Eva Kaiser studied with Jacobo Borger and Hermann Nitsch, letting herself be influenced but not pressured by them. She has acquired the tools of the trade and is now on her way to finding her own identity as an artist. Others do that too, but it is easier for those who resign themselves to imitation. They are content with what they can do, they are not pushed to undermine the limits of what is easily possible. Eva Kaiser, however, exposes herself anew with each picture to the risk of trying out something that would not exist without her.

"Woe to him who sees symbols", says Samuel Beckett, the great poet from Ireland. He could have created the leitmotif for Eva Kaiser's art, which can be seen here. She refuses to make a copy of the visible world. She resists with all her might to speak in hints and abbreviations that say something about the state we are in at the moment. As soon as she has the feeling that she could have put fragments - however hidden - of a reality that is familiar to us into the picture, she begins to destroy this appearance. Her images are colour and form, they come from the depths of the ego, where no one can really see in, not even she herself. Hence this astonishment at the result, the visible remnants of an ego in turmoil.

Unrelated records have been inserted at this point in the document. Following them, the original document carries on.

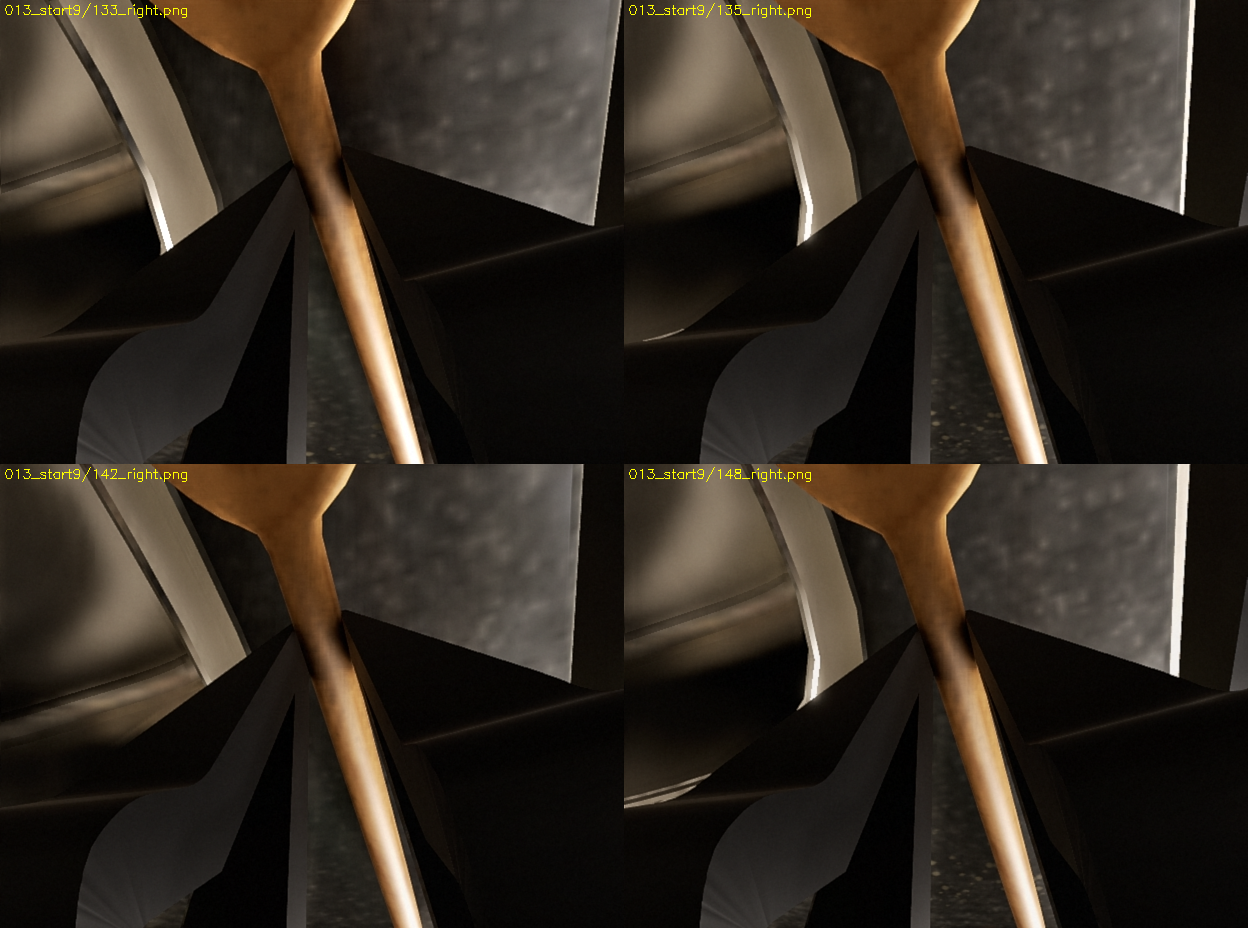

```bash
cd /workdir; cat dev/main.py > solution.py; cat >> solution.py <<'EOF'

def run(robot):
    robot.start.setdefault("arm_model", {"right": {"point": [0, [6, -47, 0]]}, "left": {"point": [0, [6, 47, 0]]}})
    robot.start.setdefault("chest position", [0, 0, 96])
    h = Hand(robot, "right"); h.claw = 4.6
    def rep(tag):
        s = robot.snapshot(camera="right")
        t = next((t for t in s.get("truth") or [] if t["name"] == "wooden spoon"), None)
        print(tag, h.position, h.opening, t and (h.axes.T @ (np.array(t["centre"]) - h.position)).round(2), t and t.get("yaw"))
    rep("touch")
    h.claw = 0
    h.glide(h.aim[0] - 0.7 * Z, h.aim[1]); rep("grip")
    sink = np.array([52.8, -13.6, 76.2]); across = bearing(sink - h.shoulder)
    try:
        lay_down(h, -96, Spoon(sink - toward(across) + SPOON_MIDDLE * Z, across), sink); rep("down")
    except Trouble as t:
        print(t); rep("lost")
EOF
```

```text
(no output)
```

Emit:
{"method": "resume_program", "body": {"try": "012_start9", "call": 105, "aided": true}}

Isn't that all rather private now? Why should we be interested in the emotional ups, downs and downs of a person with whom we are not really familiar?

We can protect ourselves from the attack of the emotional world on the security of our well-ordered world by distancing ourselves, letting the picture work as an organised surface in its entirety, admiring the play of colours, delighting in hard cuts and soft transitions, observing how a background sets in when colours override others and push themselves into the foreground. Then we see art as an aesthetic phenomenon that cannot harm us because, when it hangs peacefully on the wall, the combative process of becoming has already run its course.

We can expose ourselves to this attack of the emotional world on our well-ordered world by abandoning ourselves to the process character, by allowing ourselves to be drawn into the world of these images vibrating with tension, in which everything is open, because the dynamics of the struggle of the elements among themselves continues in our soul. Then we are prisoners of Eva Kaiser, who has put us under the spell of her images, and no counter-magic can help.